Она склонила голову, предлагая поцелуй, и ее движение стало последней каплей, прорвавшей плотину чувств. Жажда — скорее духовная и душевная, чем физическая, — вызвала мгновенную реакцию. Сладкий вкус ее губ откликнулся во всем теле, пробуждая к жизни яростную и неукротимую страсть. Она лизнула его кончиком языка в символическом приятии.
Он окружил ее плотно сплетенными в кольцо руками, боясь, что она может исчезнуть в любую минуту, если он хоть чуточку отпустит ее. Ему хотелось привязать эту женщину к себе, слить тела воедино, поглотить ее собой. Необузданная плоть заявила о себе в полный голос, заставляя прижиматься к ней еще сильнее; он исследовал языком ее рот в подобии единения, которого так жаждал. Она на мгновение отстранилась от него, разрывая поцелуй, но лишь для того, чтобы освободить зажатые меж телами руки и обнять его.
Он покрывал страстными поцелуями ее шею, пока не наткнулся на тяжело пульсирующую жилку за ухом.

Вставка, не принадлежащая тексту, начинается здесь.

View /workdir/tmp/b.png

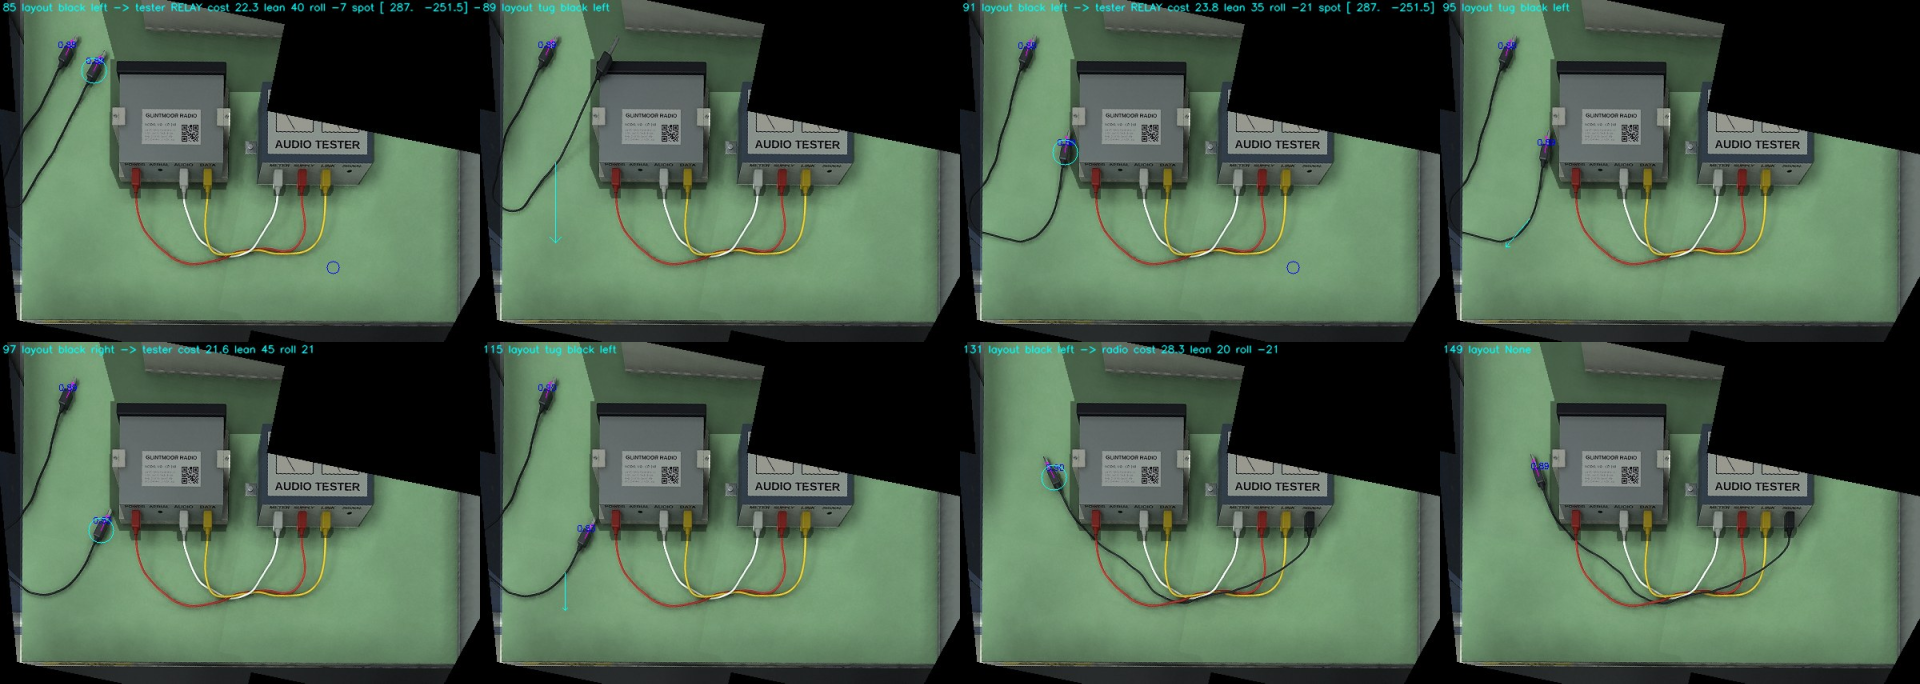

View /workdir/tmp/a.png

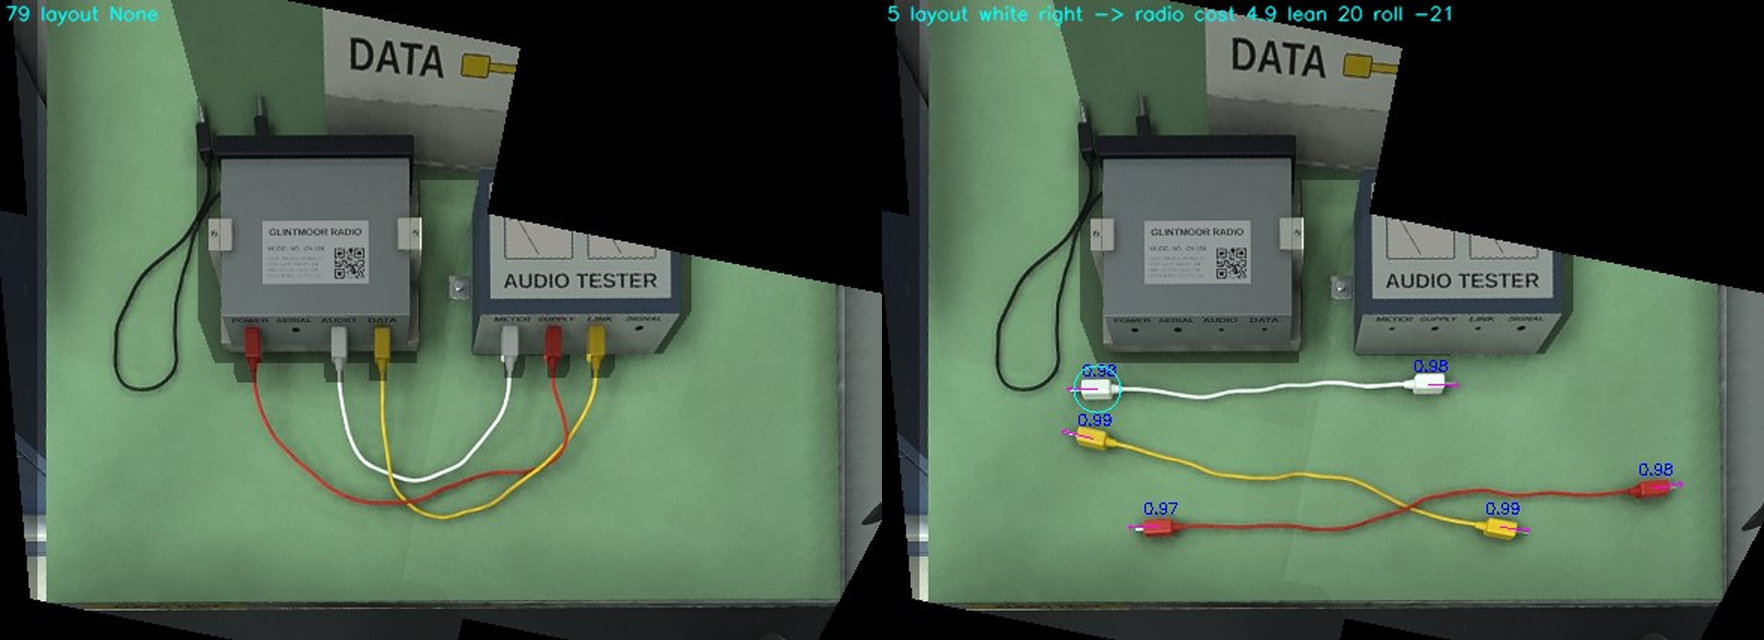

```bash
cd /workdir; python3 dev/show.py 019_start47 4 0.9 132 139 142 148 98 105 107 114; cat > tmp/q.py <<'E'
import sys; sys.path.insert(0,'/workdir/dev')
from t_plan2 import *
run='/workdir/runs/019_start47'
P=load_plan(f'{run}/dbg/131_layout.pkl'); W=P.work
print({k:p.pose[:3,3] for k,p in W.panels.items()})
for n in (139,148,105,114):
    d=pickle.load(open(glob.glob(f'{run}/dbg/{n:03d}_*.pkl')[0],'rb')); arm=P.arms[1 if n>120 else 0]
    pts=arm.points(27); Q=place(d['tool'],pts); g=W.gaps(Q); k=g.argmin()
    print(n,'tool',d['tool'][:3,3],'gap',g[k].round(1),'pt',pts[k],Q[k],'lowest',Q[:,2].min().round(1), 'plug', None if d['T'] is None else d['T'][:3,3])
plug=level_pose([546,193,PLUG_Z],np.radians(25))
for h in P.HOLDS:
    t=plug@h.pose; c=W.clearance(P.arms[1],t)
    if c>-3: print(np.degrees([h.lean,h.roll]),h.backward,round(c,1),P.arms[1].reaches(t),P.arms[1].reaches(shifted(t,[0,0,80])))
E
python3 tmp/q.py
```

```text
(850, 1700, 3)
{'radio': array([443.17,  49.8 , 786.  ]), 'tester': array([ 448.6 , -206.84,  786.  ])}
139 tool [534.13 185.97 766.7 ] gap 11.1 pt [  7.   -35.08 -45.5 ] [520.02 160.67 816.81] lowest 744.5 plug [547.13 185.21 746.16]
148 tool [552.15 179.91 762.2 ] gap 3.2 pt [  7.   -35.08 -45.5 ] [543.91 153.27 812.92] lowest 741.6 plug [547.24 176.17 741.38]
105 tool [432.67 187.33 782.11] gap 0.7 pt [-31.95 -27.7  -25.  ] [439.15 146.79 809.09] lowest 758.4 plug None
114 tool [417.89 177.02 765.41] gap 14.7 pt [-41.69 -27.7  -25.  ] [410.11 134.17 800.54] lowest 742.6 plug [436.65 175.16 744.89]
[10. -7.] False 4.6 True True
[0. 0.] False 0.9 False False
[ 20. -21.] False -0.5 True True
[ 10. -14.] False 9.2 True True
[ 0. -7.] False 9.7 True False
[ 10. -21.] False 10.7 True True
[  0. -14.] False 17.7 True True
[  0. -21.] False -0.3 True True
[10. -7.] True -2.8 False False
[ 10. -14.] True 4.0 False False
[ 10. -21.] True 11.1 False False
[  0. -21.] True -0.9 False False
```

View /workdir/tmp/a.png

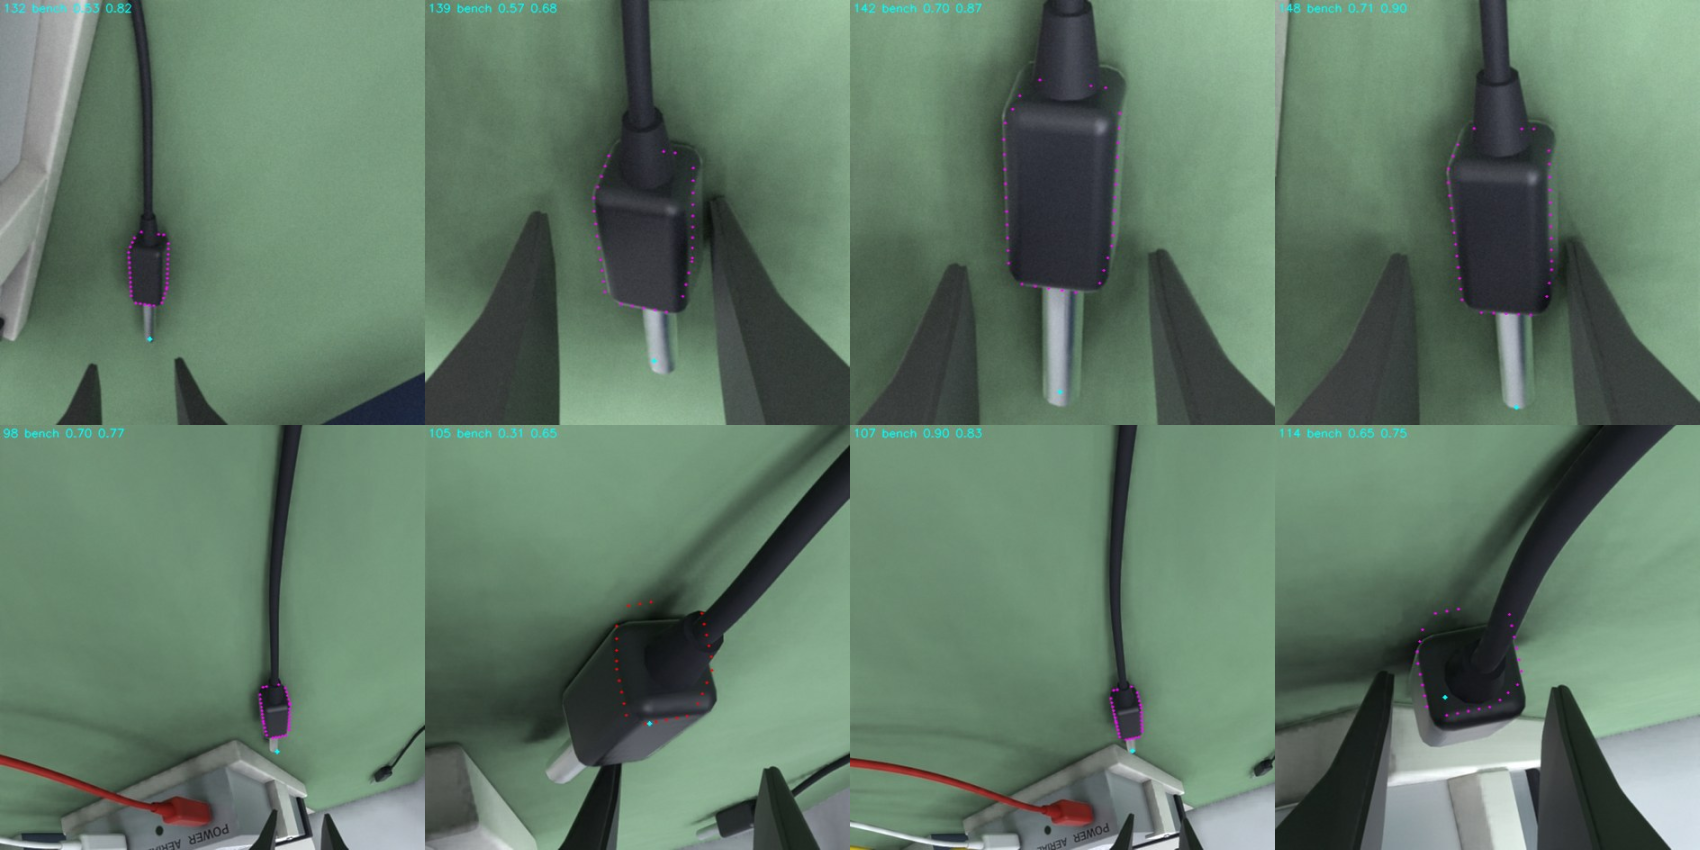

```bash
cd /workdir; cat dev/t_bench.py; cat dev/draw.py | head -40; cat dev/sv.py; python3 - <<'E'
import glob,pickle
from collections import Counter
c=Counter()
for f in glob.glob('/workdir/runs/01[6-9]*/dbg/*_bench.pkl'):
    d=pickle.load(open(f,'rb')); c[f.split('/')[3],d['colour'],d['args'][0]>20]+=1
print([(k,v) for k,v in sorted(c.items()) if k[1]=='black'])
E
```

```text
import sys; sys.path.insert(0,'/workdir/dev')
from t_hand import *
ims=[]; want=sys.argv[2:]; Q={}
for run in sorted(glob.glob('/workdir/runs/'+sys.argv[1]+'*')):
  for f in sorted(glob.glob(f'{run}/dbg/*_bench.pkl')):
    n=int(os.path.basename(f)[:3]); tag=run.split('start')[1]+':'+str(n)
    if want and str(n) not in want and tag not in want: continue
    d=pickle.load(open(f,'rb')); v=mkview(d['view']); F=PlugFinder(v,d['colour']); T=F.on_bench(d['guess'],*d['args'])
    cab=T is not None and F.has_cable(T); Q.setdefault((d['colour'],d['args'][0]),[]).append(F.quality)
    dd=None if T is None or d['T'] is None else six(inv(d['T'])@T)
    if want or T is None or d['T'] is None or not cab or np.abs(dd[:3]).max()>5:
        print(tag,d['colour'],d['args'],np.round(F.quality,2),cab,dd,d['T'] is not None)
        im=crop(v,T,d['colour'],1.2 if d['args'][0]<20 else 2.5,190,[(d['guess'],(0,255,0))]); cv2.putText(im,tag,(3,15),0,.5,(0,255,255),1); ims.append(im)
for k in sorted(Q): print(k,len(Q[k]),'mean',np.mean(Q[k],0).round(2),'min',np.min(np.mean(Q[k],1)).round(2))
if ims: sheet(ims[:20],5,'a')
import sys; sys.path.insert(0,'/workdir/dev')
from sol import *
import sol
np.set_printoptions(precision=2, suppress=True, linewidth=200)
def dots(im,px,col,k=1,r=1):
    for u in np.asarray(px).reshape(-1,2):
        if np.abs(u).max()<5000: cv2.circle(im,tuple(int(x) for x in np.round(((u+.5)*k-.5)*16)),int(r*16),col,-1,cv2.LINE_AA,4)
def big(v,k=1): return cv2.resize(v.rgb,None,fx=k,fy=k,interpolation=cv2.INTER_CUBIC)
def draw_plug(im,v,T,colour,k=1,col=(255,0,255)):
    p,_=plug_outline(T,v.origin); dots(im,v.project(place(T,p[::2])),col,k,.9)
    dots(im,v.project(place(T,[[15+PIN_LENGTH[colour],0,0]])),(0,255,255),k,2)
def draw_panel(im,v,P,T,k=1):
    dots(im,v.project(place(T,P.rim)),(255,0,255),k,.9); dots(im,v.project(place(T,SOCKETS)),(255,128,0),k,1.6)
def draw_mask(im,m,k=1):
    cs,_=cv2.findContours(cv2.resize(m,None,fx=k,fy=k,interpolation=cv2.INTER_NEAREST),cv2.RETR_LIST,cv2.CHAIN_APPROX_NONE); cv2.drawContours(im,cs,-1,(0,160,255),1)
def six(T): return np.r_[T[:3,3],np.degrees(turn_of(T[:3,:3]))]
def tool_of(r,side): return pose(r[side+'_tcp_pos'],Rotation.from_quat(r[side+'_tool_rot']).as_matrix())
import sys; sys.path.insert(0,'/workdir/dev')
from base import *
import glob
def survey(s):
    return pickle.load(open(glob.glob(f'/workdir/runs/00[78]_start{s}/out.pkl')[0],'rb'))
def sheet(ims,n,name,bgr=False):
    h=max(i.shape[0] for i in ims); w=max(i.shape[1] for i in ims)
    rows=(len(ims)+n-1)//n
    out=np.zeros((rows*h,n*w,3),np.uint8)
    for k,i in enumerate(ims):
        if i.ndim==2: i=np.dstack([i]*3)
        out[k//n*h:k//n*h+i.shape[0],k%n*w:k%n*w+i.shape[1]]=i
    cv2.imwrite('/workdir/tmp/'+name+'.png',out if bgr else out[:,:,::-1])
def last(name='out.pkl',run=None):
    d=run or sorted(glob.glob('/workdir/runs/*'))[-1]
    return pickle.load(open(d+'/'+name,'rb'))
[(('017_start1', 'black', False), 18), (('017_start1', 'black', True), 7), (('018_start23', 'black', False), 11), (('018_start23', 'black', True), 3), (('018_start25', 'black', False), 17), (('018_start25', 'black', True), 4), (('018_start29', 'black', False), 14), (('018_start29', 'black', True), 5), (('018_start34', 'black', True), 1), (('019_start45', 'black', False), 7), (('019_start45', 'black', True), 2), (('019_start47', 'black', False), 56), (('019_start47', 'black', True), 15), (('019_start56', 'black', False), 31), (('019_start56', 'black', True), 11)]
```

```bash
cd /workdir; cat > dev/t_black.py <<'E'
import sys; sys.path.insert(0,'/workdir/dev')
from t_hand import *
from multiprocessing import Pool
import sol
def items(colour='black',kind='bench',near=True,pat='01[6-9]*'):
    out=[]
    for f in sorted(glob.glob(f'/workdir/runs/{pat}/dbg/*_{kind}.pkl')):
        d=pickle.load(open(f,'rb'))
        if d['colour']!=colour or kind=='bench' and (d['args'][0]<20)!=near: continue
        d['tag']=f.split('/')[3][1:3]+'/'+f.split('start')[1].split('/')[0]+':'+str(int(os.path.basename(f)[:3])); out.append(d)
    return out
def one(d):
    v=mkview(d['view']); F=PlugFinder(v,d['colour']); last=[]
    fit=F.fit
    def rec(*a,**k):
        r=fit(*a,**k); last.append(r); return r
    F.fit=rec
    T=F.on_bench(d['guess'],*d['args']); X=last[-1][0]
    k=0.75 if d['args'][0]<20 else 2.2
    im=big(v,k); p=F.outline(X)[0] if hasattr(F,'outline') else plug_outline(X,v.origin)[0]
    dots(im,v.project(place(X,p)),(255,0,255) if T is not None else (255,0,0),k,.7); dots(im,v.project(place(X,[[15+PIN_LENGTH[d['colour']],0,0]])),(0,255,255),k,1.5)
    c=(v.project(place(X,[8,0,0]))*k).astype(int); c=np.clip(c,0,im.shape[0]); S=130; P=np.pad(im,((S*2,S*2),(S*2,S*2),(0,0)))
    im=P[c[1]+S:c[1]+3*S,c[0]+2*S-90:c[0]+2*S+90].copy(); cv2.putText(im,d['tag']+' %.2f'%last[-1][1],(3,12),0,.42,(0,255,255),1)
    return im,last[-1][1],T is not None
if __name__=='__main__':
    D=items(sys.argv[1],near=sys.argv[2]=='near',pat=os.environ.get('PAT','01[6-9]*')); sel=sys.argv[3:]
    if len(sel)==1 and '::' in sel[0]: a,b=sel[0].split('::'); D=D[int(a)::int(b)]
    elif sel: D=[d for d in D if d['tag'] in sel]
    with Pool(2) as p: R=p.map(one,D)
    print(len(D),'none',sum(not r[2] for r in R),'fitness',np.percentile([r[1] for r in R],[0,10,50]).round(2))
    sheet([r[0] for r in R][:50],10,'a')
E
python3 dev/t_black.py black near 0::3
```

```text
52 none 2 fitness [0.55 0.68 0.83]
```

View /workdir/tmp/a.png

Его губы сомкнулись на горячих ударах, объединяя жизненные ритмы обоих сердец. Она слабо вскрикнула, приподнимаясь на цыпочках, вытягиваясь в струну от невыносимого желания.
— Я хочу тебя. Хочу. Всю. Сейчас, — пробормотал он, уткнувшись ей в плечо.
— Да.
Ее безоговорочное согласие окончательно свело его с ума. Он едва удержался, чтобы не бросить ее на землю.
— Где? В твоей комнате?
— В покоях. На твоей постели.
— Теперь и в твоей.
— В нашей постели.
Чтобы подняться наверх, ему пришлось разомкнуть объятия. Он взял ее за руку и повел через сад, не разбирая дороги, шагая по цветам и продираясь через плотные кусты живой изгороди.
Она следовала за ним, увлекаемая его целенаправленным движением, точно так же, как по пути в собор. Платье зацепилось за куст, и свет от факела на мгновение выхватил из темноты его лицо, когда он обернулся, чтобы сломать ветку. У нее вздрогнуло сердце. Там, в саду, говоря о своей любви к нему, она чувствовала себя смелой и уверенной. Сейчас же, увидев его возбуждение и ожидание, она даже слегка испугалась; от былого самообладания не осталось и следа.